Yes—a lot of people in Vegas depend on tourism to pay their mortgages. But Vegas is also where a lot of mortgages from the rest of the country go to die. Las Vegans would be the first ones to tell you that “the house always wins,” so a town whose economy is based on gambling shouldn’t be caught off guard when their overheated housing bubble bursts.
You Can’t Win if You Don’t Play
Economists agree that Obama’s 2009 recovery package was essential to preventing a depression, but the president is still catching flak for his stimulus spending—even while congressional Republicans are voting down his bipartisan deficit reduction commission.
So the president should do a live, televised night out on the Vegas strip with the first lady to illustrate the power of stimulus spending. The Obamas would go the cheapskate route. We’d see them hitting an all-you-can-eat buffet, stiffing casino waitresses, and standing on line at a club for hours, waiting to get in because they won’t style off the bouncer at the door. Meanwhile, we’d see Vice President and Mrs. Joe “Spendin’ Cheese” Biden on split-screen, dining on steaks at Spago, tipping generously and ordering bottle service in VIP. Viewers could text to vote on who had the better night.
Always Bet on Blackjack
ESPN’s Bill Simmons once proposed that before anyone gets an NFL head coaching job, they ought to be evaluated on how they handle themselves at a Las Vegas blackjack table.
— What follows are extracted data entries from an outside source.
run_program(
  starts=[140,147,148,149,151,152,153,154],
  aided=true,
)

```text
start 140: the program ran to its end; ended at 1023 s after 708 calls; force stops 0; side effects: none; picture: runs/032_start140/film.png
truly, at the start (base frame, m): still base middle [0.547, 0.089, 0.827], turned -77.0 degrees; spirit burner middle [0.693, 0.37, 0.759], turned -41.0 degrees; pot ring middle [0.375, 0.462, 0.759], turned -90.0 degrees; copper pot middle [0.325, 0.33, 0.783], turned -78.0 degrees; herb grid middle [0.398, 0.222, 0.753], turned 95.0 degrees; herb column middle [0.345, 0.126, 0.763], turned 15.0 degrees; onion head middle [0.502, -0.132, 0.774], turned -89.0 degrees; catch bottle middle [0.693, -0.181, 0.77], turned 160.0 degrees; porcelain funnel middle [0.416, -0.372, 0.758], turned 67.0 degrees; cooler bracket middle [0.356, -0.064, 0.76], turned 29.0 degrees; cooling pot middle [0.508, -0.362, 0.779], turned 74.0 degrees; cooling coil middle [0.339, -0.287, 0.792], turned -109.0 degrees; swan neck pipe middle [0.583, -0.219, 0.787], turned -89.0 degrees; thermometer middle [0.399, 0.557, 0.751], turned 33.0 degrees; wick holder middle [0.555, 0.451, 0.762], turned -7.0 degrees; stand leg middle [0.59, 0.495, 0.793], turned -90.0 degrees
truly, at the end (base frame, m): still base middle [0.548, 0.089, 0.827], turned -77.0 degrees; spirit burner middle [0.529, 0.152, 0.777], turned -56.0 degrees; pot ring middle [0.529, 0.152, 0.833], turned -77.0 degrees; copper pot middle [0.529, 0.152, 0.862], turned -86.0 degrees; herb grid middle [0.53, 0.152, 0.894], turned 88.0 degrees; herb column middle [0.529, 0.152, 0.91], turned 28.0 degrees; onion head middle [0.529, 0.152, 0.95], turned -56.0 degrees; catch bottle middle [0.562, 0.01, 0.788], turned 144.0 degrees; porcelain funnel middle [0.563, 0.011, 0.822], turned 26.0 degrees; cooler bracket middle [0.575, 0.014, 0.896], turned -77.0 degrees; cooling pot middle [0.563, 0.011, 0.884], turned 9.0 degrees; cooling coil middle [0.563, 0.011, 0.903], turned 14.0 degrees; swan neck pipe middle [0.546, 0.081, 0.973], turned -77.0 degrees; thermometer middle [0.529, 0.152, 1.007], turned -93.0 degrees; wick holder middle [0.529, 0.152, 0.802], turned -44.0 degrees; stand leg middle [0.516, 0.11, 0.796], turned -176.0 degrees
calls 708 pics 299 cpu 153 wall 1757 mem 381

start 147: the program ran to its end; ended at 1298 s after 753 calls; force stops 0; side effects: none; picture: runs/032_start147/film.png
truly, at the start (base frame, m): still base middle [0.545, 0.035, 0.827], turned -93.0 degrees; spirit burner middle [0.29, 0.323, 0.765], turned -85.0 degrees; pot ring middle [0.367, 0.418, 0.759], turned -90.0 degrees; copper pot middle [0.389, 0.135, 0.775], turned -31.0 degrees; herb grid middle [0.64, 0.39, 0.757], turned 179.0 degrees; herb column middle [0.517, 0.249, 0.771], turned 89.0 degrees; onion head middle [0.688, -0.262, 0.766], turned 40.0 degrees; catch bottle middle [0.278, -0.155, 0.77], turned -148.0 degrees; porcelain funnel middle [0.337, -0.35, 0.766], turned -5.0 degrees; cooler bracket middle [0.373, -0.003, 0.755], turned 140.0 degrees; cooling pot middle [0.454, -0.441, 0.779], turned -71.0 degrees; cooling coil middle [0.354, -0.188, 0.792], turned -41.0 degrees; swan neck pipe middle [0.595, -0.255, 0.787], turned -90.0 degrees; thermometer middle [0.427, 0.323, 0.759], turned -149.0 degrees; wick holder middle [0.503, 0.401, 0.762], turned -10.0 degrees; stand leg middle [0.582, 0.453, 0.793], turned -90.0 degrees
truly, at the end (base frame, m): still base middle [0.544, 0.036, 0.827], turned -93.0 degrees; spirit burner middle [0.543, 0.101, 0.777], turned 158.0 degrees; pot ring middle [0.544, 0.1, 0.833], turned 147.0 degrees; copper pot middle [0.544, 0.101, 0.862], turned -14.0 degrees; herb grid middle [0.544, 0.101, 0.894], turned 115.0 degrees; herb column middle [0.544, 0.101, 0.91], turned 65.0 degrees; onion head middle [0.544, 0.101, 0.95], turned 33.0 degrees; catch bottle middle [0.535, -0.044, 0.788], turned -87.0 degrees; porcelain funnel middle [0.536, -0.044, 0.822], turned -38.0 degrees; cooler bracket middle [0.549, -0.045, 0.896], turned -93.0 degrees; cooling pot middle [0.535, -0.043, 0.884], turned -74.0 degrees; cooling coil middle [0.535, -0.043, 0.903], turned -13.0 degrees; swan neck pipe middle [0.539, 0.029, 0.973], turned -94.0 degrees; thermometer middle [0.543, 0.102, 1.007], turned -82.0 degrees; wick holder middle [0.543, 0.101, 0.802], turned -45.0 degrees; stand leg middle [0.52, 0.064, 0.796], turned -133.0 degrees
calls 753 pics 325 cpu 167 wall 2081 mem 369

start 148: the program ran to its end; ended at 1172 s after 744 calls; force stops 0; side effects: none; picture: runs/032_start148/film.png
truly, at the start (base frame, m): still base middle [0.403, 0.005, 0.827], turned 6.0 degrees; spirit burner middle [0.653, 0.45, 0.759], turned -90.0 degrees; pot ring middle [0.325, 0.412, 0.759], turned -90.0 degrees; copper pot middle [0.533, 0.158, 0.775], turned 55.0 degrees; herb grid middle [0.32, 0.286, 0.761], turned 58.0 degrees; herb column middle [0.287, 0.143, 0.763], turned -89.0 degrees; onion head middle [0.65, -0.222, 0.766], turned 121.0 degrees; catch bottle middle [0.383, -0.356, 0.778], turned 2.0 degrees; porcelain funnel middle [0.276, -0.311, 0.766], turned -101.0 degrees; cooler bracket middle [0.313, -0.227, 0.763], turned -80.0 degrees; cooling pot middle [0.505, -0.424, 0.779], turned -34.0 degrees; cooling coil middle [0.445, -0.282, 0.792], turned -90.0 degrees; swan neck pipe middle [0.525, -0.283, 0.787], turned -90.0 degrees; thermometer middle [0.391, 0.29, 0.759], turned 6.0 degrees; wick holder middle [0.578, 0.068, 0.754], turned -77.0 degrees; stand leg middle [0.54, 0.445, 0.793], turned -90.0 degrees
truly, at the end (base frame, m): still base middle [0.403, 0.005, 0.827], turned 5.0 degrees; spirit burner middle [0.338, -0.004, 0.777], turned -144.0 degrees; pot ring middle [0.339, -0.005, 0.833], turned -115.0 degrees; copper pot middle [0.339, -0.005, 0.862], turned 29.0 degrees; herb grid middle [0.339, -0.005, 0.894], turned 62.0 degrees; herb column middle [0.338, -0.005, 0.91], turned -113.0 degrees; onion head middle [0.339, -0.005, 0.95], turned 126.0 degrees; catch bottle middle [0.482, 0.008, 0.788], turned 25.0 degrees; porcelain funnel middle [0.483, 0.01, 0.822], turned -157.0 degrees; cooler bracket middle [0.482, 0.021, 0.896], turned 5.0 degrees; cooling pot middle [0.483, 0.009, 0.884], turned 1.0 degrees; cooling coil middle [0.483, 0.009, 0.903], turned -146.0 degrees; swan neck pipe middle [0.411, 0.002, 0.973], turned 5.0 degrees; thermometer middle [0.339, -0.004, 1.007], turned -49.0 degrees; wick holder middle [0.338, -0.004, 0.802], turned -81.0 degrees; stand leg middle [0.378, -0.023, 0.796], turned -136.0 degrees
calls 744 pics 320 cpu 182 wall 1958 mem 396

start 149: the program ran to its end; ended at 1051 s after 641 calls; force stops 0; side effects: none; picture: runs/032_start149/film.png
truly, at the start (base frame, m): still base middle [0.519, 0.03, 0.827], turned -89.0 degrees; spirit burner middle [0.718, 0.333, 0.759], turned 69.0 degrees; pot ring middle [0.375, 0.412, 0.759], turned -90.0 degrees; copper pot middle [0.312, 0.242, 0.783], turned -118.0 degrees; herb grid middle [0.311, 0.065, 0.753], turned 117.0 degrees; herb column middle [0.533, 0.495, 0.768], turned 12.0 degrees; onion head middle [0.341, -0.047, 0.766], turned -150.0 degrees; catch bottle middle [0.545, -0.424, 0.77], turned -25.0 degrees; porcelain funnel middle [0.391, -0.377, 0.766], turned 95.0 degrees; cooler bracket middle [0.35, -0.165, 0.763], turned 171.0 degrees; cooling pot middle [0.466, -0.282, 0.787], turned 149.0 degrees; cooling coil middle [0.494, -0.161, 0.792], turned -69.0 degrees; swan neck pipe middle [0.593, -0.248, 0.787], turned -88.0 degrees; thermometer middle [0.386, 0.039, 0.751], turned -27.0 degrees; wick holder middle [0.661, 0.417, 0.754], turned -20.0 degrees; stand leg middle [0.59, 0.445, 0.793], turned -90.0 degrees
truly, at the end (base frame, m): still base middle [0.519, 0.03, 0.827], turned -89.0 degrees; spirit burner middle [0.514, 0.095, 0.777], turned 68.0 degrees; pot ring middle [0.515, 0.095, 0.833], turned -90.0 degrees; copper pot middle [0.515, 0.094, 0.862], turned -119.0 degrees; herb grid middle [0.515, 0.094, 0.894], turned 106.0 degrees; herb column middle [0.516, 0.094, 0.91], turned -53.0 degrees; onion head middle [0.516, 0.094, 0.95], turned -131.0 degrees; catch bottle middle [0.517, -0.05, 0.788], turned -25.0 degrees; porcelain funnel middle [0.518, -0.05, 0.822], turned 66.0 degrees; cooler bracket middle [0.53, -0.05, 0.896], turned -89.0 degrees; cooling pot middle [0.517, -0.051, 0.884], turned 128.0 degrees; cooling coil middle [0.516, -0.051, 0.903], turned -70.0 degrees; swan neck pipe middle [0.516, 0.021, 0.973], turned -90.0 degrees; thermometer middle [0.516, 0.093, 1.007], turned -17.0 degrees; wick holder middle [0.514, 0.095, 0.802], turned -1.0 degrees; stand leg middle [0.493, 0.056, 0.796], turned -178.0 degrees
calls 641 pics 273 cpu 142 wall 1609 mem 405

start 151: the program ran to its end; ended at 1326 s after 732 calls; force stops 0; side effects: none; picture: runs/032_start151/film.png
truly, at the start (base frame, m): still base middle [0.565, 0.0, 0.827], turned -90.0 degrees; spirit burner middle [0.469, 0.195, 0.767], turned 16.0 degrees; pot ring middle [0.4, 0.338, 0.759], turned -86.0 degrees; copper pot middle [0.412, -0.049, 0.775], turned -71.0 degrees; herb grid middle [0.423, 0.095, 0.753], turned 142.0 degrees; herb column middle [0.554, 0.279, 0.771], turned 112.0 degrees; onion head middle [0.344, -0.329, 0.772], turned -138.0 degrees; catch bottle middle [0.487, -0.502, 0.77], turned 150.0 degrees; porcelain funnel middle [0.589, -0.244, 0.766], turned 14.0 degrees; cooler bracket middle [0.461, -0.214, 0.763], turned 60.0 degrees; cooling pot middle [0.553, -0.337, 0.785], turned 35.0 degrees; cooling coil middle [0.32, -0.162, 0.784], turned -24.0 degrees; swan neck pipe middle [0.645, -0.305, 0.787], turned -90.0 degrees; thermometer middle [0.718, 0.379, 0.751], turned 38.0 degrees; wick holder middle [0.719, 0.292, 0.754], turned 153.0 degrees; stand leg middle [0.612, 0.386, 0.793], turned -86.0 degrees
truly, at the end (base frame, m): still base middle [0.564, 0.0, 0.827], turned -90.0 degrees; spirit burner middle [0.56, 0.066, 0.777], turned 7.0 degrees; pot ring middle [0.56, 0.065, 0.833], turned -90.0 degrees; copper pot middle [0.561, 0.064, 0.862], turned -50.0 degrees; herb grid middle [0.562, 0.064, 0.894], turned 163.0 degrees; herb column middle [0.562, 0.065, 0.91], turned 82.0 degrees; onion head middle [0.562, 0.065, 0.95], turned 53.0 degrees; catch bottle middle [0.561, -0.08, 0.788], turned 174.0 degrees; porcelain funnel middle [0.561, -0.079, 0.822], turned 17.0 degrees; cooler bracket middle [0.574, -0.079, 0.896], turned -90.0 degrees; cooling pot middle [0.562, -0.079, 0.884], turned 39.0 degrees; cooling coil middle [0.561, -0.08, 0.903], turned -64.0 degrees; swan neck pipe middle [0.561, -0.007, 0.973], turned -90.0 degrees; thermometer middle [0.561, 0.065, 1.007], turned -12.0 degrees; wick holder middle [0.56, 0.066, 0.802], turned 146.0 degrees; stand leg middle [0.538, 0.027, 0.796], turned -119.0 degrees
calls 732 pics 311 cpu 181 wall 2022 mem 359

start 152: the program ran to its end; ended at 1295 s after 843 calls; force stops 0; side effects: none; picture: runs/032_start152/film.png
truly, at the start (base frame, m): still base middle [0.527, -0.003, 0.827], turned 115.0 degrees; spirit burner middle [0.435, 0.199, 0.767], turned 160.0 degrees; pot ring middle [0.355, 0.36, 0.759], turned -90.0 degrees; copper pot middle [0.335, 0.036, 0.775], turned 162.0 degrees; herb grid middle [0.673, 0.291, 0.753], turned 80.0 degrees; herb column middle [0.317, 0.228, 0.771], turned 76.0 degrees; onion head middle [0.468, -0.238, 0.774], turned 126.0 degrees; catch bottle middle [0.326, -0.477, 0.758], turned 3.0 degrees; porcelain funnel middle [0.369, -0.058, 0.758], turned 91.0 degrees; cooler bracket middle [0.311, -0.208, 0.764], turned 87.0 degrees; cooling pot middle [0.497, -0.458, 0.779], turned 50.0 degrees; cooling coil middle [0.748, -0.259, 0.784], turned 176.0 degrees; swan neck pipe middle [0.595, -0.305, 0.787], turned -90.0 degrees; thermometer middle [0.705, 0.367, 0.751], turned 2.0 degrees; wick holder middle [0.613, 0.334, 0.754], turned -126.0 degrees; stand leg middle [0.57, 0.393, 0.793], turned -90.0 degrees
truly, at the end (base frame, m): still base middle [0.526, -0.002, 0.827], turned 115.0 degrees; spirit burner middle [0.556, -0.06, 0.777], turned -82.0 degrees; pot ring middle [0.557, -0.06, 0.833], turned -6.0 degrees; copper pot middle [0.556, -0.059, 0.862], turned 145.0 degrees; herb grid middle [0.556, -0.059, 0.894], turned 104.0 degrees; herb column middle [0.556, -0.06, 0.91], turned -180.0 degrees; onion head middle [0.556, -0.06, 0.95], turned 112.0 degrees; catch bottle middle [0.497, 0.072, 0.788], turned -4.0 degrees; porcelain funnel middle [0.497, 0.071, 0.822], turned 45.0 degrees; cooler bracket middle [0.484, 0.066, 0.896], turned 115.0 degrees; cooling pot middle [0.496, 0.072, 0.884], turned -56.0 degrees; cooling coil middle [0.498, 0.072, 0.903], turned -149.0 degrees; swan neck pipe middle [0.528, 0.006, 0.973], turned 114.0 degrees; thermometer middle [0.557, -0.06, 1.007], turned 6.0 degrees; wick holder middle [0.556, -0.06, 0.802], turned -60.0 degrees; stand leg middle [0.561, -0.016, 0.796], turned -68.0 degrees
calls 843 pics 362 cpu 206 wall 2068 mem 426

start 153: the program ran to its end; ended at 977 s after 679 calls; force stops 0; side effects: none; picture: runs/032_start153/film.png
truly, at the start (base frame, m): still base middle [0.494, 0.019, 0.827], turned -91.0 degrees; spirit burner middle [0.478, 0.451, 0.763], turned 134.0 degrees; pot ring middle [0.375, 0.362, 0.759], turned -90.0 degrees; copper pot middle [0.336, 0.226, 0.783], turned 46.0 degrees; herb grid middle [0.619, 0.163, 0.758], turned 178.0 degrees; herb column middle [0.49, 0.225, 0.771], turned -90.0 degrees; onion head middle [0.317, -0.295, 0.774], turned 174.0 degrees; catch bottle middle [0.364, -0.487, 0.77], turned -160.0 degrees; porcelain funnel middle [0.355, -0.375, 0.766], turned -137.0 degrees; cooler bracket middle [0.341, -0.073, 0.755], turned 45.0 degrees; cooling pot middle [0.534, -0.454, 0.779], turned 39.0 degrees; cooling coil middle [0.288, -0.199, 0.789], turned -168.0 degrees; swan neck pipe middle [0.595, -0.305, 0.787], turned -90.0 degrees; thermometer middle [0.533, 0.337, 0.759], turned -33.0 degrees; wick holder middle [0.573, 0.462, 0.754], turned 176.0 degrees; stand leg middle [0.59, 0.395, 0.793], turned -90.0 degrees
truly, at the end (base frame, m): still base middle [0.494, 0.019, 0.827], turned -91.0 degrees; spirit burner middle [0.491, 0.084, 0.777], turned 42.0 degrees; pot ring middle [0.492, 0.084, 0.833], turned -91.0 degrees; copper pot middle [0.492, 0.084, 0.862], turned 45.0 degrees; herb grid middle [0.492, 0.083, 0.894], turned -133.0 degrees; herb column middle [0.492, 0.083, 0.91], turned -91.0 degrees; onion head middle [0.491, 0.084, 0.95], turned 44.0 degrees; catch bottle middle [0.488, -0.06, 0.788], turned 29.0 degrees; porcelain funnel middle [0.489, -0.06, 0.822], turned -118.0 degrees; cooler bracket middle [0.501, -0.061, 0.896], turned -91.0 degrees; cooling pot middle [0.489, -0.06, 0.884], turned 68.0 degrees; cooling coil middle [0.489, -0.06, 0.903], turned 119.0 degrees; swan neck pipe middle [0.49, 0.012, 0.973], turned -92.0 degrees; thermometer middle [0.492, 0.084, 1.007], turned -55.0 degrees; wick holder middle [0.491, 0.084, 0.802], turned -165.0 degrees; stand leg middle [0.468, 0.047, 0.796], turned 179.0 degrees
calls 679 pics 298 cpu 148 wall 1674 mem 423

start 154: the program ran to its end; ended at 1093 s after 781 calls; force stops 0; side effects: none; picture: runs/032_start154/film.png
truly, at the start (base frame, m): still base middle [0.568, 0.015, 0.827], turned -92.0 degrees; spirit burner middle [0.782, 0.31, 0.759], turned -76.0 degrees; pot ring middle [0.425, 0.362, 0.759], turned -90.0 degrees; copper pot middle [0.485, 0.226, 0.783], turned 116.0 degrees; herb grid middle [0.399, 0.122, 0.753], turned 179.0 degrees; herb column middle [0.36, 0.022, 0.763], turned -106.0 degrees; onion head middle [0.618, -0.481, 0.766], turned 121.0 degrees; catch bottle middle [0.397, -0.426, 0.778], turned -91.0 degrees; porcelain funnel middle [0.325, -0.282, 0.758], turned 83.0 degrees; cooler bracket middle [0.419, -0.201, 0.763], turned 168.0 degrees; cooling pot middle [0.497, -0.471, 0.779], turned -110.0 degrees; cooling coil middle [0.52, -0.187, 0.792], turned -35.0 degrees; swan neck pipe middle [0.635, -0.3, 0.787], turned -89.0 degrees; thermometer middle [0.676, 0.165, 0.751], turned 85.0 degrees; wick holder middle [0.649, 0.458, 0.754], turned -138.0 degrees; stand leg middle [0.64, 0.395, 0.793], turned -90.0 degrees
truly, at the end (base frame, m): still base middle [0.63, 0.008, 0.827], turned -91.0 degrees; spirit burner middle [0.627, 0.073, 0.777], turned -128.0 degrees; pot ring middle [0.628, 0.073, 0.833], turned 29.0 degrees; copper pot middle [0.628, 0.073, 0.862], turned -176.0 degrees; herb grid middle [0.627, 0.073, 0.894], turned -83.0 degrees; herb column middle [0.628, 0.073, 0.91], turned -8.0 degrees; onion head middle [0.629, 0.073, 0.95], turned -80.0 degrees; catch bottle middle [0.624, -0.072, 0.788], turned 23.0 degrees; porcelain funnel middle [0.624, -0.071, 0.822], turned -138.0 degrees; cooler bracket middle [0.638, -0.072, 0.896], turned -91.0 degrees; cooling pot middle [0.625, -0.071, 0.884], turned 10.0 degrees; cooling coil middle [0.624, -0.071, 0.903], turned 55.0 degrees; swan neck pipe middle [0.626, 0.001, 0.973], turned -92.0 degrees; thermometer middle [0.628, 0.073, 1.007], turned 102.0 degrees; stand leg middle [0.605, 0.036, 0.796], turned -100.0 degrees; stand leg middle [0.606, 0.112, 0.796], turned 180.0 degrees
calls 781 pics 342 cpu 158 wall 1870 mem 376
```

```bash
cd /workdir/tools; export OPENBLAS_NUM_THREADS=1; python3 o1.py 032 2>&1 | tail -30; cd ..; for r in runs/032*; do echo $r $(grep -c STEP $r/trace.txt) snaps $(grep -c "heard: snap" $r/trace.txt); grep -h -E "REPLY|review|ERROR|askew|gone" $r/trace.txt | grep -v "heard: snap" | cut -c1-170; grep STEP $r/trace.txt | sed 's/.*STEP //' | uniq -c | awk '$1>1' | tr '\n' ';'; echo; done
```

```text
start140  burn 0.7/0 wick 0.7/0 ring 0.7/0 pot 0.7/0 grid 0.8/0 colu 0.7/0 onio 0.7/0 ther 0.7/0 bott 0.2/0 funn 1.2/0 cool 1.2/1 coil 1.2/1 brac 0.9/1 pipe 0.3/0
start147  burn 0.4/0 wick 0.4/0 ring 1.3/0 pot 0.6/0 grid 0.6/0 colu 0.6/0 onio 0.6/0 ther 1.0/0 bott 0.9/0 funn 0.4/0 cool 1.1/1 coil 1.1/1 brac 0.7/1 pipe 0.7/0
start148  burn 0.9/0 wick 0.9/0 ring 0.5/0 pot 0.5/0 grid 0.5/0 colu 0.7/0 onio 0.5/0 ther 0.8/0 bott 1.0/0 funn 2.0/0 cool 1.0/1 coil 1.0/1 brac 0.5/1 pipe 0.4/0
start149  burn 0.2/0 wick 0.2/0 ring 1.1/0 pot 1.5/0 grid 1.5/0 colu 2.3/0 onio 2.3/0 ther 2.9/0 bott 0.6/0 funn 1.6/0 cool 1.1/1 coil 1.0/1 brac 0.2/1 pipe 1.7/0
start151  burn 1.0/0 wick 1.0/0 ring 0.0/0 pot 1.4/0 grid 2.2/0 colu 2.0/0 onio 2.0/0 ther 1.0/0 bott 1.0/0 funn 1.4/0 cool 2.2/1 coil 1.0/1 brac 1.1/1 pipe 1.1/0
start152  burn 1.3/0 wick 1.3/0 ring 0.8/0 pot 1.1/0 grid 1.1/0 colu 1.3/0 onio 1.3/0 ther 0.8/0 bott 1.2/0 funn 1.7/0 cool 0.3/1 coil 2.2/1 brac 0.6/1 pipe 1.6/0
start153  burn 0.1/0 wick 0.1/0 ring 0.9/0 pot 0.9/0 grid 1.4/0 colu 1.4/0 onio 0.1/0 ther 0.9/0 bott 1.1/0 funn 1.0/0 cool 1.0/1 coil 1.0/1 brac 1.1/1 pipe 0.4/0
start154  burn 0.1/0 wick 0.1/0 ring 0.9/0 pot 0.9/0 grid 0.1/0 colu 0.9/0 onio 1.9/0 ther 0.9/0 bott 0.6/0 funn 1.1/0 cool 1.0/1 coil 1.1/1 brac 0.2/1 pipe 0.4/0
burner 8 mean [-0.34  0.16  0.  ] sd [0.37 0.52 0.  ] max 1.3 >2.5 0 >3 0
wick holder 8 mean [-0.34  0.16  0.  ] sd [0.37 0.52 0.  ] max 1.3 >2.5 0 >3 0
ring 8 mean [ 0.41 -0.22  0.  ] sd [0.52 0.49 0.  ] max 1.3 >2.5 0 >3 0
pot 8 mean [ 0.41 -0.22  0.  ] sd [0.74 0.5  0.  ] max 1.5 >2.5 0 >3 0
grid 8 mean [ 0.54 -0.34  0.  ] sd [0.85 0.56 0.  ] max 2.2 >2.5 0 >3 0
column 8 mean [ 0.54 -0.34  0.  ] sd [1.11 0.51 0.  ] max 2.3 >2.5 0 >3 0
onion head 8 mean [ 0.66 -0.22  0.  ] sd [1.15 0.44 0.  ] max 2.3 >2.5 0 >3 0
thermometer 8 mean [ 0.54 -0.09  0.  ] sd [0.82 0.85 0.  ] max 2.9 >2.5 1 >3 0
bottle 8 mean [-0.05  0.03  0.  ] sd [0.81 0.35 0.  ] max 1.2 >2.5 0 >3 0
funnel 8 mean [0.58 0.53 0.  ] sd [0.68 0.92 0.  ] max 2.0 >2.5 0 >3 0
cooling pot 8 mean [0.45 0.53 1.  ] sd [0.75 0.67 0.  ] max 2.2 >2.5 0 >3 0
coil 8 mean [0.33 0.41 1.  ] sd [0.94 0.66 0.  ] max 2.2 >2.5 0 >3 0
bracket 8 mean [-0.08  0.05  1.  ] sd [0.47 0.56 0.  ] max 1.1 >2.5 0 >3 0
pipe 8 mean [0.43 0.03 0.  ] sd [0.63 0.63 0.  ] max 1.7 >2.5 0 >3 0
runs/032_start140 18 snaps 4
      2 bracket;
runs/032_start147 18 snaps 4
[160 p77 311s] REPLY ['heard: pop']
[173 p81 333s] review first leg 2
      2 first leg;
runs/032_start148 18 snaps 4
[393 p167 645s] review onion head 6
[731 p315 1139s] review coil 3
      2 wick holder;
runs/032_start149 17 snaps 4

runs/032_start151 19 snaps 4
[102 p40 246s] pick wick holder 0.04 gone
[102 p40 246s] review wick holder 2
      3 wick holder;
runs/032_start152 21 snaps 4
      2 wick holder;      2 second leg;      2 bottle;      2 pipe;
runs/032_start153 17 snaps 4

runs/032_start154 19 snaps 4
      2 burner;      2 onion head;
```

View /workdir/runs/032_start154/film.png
This should go double for cabinet secretaries. If you’re at a $25-a-hand blackjack table, whom do you want playing in front of you—Treasury Secretary Tim “Soft 17” Geithner or Obama’s rock-steady TARP czar, Elizabeth “All That Glitters Is Not Gold” Warren?:
In the end, Las Vegas has something to teach the rest of the country about dealing with a recession, and Vegas has something to learn from the president. Obama should think twice before he knocks casinos—after all, pit bosses have to eat, too. But Vegas has to go from being part of the problem to being part of the solution. And—someone needs to find me a cheap flight on Southwest.
Vegas, baby. Vegas.
David Swerdlick is a regular contributor to The Root. Follow him on Twitter.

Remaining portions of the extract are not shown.